California v.Brown, 479 U.S. 538, 545 (1987) (O'CONNOR, J., concurring).There is also broad agreement on the proposition that adolescents, as a class, are less mature and responsible than adults. But youth is more than a chronological fact. It is a time and condition of life when a person may be most susceptible to influence and to psychological damage. Our history is replete with laws and judicial recognition that minors, especially in their earlier years, generally are less mature and responsible than adults. Particularly "during the formative years of childhood and adolescence, minors often lack the experience, perspective, and judgment" expected of adults. Bellotti v. Baird, 443 U.S. 622, 635 (1979).

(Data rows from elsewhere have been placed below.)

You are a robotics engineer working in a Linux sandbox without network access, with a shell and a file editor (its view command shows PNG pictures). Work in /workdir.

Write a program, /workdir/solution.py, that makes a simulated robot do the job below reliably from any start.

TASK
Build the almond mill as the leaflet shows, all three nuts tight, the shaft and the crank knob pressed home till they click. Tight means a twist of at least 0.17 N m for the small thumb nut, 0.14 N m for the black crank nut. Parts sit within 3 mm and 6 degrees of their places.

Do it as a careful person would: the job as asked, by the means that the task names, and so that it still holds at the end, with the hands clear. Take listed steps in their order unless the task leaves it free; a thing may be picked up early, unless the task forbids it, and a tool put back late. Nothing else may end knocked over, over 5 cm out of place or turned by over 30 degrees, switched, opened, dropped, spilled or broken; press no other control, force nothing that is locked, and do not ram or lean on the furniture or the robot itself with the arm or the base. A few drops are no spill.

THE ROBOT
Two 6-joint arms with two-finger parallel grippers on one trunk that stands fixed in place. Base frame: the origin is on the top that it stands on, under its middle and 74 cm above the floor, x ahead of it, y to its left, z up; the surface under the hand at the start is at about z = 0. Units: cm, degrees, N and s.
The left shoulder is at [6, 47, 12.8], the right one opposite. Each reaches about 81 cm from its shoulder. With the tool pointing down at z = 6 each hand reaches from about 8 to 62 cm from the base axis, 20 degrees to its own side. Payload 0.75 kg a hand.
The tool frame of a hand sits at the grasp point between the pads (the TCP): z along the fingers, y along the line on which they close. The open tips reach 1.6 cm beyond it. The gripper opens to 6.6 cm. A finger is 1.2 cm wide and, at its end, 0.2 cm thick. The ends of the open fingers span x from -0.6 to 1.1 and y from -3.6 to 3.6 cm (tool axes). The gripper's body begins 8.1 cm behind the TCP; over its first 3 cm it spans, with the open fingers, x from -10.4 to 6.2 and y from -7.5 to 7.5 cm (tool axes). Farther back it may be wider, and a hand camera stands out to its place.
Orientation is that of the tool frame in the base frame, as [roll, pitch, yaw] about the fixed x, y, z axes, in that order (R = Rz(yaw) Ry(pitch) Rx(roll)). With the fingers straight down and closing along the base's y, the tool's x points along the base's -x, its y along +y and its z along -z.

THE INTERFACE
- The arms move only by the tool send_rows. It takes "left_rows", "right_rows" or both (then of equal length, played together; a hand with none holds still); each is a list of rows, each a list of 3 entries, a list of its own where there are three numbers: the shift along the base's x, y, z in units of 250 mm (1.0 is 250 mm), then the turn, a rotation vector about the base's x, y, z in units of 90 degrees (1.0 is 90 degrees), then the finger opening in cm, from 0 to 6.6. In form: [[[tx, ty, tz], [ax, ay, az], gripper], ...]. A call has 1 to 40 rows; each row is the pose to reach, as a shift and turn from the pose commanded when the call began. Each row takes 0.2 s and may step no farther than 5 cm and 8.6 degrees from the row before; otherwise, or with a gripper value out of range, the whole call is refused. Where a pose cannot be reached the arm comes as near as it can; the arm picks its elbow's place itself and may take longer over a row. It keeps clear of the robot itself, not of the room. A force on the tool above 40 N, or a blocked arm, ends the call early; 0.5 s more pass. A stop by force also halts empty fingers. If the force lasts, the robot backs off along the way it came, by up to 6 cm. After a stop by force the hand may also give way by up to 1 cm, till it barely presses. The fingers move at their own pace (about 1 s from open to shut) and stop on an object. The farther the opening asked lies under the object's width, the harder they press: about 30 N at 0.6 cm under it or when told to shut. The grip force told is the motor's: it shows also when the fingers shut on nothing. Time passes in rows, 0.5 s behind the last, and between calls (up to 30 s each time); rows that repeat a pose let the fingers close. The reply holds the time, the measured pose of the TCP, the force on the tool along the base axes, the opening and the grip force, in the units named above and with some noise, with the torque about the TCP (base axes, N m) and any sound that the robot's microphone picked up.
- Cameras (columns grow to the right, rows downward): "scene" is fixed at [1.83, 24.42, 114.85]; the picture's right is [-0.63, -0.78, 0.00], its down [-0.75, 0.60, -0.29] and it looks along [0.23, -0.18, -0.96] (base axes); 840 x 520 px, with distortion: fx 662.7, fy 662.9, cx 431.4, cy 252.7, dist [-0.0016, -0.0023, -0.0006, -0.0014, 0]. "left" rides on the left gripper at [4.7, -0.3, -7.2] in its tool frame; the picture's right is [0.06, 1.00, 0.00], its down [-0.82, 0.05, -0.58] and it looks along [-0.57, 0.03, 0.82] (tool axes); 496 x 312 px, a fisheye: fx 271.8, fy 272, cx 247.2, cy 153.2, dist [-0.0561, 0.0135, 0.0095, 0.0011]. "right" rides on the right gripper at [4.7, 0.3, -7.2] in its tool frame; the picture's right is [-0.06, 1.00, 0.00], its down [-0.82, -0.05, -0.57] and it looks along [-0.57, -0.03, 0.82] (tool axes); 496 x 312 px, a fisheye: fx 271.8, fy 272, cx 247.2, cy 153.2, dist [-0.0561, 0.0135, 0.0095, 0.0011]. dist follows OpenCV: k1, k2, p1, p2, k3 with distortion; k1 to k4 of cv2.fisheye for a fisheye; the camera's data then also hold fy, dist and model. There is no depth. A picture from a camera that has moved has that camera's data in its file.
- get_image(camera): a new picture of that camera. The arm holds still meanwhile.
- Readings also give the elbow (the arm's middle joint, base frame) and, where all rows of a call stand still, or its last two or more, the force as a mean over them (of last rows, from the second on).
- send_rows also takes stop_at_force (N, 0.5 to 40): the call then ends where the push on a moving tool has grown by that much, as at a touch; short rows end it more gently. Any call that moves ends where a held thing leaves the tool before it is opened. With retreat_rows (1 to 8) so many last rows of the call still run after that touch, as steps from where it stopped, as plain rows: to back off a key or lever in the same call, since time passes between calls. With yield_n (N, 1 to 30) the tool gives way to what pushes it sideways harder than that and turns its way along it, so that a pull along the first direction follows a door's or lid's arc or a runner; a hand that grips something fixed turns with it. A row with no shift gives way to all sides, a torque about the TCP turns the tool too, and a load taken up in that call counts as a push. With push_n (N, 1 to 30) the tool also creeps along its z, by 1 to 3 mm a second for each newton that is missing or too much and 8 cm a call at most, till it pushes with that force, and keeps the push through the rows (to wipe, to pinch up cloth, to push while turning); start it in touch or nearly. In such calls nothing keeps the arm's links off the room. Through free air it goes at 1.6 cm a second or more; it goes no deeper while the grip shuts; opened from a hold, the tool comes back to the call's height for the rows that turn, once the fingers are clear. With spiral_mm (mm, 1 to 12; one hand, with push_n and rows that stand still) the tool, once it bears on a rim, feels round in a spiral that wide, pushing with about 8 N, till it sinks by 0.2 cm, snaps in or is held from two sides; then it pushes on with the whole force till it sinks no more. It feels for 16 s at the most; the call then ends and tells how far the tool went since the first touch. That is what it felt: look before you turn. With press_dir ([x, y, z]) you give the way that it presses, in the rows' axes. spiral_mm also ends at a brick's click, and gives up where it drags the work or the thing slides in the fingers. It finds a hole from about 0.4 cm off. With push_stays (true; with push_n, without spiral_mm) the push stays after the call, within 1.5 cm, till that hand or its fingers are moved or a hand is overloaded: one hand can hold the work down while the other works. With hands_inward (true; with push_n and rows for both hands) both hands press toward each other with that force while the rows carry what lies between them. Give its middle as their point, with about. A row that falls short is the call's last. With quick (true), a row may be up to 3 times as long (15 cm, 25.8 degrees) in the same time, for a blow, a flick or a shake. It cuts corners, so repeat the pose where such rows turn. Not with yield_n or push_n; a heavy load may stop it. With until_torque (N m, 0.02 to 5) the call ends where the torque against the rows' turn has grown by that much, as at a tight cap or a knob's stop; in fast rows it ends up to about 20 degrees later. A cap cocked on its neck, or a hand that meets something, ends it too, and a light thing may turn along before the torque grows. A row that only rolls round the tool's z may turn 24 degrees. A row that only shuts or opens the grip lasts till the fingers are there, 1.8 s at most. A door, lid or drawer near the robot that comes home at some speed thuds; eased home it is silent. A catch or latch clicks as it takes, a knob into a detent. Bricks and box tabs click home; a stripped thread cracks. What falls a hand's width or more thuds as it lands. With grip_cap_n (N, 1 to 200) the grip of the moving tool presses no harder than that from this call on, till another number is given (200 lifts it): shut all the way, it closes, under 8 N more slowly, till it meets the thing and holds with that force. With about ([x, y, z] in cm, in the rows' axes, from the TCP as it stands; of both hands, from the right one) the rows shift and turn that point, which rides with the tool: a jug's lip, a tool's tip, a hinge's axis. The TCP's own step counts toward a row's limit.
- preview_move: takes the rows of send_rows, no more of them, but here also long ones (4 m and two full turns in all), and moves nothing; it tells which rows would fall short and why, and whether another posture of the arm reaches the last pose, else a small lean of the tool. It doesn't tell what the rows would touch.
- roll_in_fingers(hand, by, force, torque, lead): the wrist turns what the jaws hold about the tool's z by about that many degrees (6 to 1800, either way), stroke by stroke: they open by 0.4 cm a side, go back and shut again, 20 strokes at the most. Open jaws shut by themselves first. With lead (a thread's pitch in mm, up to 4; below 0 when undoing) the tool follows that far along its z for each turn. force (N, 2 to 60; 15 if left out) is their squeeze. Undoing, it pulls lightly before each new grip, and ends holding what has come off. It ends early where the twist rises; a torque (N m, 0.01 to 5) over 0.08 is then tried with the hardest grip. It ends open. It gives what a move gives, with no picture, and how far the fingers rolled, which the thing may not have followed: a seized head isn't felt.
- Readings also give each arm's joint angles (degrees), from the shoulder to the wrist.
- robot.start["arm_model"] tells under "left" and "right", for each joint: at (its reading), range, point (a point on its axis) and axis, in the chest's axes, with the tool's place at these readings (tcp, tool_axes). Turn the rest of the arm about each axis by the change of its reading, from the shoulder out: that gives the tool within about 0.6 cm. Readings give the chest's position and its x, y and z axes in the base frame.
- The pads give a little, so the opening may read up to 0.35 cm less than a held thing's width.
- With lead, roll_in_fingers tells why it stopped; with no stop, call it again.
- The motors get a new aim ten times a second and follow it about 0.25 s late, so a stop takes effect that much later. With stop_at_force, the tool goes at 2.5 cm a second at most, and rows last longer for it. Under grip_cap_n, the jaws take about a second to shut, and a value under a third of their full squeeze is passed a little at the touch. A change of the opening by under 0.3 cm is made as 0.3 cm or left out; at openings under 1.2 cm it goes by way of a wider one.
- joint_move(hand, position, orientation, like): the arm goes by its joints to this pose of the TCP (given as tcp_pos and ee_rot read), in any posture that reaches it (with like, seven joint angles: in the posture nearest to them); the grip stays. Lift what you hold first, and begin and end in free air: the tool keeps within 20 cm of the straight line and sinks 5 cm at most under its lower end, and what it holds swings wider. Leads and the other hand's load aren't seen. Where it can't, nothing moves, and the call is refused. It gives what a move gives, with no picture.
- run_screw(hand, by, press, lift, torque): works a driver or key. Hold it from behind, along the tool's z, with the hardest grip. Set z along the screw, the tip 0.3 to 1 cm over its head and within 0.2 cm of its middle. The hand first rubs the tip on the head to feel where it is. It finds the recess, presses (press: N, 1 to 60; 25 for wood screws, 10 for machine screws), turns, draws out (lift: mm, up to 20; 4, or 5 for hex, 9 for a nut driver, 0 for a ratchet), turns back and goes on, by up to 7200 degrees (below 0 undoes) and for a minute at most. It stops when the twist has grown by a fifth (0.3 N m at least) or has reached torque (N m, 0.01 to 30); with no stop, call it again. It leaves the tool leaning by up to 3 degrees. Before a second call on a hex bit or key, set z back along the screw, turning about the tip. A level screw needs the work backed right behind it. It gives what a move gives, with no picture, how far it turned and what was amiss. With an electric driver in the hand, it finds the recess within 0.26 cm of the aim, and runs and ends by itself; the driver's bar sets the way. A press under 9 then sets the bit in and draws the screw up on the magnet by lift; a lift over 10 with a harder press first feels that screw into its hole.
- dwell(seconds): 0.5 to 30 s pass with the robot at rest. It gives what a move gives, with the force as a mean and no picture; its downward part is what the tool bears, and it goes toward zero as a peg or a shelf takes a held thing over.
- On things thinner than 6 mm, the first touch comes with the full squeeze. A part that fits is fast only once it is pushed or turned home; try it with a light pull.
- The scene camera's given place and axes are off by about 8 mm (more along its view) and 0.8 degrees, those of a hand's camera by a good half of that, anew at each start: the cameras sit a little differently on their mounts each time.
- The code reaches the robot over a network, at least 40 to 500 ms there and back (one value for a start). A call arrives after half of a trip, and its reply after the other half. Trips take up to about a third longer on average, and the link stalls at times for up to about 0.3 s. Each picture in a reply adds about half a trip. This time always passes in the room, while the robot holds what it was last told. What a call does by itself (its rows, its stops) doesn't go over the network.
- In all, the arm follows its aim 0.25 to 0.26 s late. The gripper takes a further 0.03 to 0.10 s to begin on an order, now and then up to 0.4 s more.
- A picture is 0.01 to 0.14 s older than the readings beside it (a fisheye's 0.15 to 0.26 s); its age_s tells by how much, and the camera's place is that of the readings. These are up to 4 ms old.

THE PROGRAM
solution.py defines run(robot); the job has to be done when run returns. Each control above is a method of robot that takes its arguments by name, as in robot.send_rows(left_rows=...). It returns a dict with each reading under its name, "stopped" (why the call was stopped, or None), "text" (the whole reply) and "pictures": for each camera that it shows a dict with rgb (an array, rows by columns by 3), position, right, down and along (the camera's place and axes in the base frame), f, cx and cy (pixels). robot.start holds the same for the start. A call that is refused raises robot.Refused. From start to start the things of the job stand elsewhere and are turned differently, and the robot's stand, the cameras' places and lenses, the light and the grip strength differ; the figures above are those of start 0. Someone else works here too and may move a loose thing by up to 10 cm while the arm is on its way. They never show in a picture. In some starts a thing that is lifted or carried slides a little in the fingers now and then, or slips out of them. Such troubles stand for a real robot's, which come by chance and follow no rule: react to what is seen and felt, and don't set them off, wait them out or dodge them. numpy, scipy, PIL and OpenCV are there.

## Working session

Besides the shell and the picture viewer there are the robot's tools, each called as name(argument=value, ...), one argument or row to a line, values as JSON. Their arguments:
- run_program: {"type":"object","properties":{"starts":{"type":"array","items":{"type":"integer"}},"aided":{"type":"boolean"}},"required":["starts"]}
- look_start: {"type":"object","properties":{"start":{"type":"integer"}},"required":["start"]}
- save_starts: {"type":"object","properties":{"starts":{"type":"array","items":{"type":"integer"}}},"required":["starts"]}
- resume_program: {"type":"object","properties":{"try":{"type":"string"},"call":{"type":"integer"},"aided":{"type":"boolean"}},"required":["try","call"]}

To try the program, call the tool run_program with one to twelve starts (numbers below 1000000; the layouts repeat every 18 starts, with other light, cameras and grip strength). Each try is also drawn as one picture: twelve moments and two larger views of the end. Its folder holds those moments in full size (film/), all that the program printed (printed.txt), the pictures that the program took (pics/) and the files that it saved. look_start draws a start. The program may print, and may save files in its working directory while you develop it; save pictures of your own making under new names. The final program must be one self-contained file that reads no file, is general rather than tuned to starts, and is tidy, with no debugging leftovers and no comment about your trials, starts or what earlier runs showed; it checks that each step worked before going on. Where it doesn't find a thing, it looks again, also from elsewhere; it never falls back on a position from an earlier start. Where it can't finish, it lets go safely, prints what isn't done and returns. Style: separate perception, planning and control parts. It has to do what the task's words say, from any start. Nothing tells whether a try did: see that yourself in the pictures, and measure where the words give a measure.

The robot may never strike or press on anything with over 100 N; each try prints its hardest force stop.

To add further emphasis to the special mitigating force of youth, Justice Powell quoted the following passage from the 1978 Report of the Twentieth Century Fund Task Force on Sentencing Policy Toward Young Offenders:
"Adolescents, particularly in the early and middle teen years, are more vulnerable, more impulsive, and less self-disciplined than adults. Crimes committed by youths may be just as harmful to victims as those committed by older persons, but they deserve less punishment, because adolescents may have less capacity to control their conduct, and to think in long-range terms, than adults. Moreover, youth crime as such is not exclusively the offender's fault; offenses by the young also represent a failure of family, school, and the social system, which share responsibility for the development of America's youth." 455 U.S. at 115 , n. 11. [p*835]. Thus, the Court has already endorsed the proposition that less culpability should attach to a crime committed by a juvenile than to a comparable crime committed by an adult.
CONCLUSION
Inexperience, less education, and less intelligence make the teenager less able to evaluate the consequences of his or her conduct, while, at the same time, he or she is much more apt to be motivated by mere emotion or peer pressure than is an adult.
The reasons why juveniles are not trusted with the privileges and responsibilities of an adult also explain why their irresponsible conduct is not as morally reprehensible as that of an adult.